Una tendencia harto pregonada es creer que al documental lo salva el contenido; si presenta una violación o un hecho violento, entonces va a ganar premios en los festivales o será aclamado por miles de personas. También existen temas que son candentes, como la muerte de Allende, la caída de las Torres Gemelas o el aniquilamiento de los judíos en la Segunda Guerra Mundial; decenas de documentalistas son atraídos por estos.

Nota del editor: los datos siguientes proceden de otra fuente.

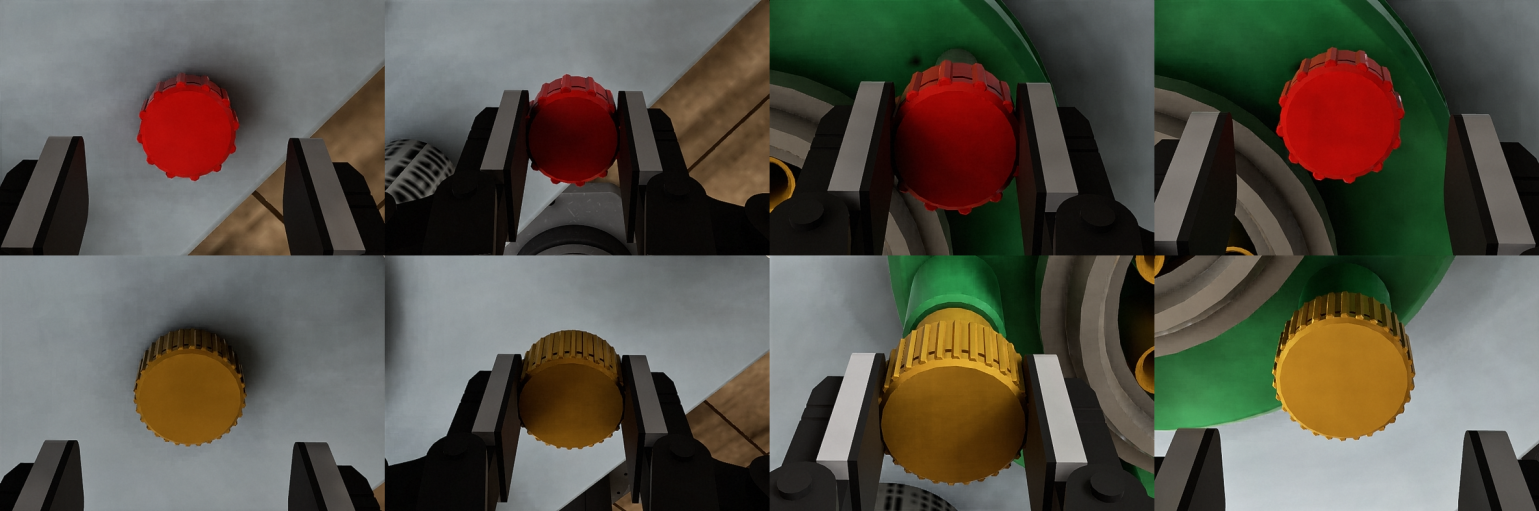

En Colombia, por ejemplo, el conflicto armado cautiva a múltiples documentalista para hablar sobre lo mismo; se opta casi siempre por una mirada de afuera que únicamente ve los hechos de sangre para mostrar a los pobres como seres violentos o como víctimas del conflicto, lo que está inscrito en la propaganda de un poder político que desconoce la complejidad de las comunidades; este reduccionismo facilista del documentalista descuida la mirada de adentro, aquella que penetra en la riqueza de las culturas populares para dar a conocer su cotidianidad, sus manifestaciones artísticas y su solidaridad en la manera de vivir.

La historia en el documental puede ser cualquiera; la vida cotidiana en un poblado de la Guajira o el día de dos vendedoras de cigarrillos en el parque Berrío; el tren que viaja a Siberia o una ciudad como New York. Que se escoja un tema u otro dependerá, también, de la época, del momento que está viviendo el mundo y, particularmente, el documentalista. La vida humana es compleja hasta en sus más simples ocupaciones; ¿qué diferencia al hombre que lee el periódico todos los días de aquel que se sienta en un taburete a tejer una atarraya en Bolombolo?; el primero vive en una ciudad de España y es franquista y el segundo habita a orillas del río Cauca y no conoce nada de política. He aquí tema para dos documentales sobre la vida y el pensar de estos personajes. ¿Qué le interesa al hombre que lee el periódico?, ¿cuáles son sus noticias preferidas?; ¿con quién vive?, ¿de qué se ocupa en la mañana?; ¿por qué, sin falta, camina todos los días a un quiosco de periódicos para luego tomarse un tinto en el café de la esquina? ¿Cuáles son los pensamientos del hombre que teje la atarraya?, ¿cuál es su pasado y su presente?, ¿qué espera de la vida? El documentalista ve a ambos personajes y se formula estas preguntas porque su mirada va más allá de la imagen de un presente, esta quiere penetrar en la complejidad cultural del ser humano. Aun si se registrase el instante de la muerte este estaría transmitiendo una personalidad desde el rostro de quien fallece; podría tratarse de un labriego, un banquero, un profesor; podría ser joven, anciano, adulto; tendría sus hijos alrededor o agonizaría solo en una cama de hospital, o se estaría muriendo en una calle de la ciudad. Cada ser humano en su vida y en el momento de su muerte presenta una riqueza de posibilidades para el documentalista, quien deberá tener un talento cultivado y una sensibilidad excepcional para descubrir estas.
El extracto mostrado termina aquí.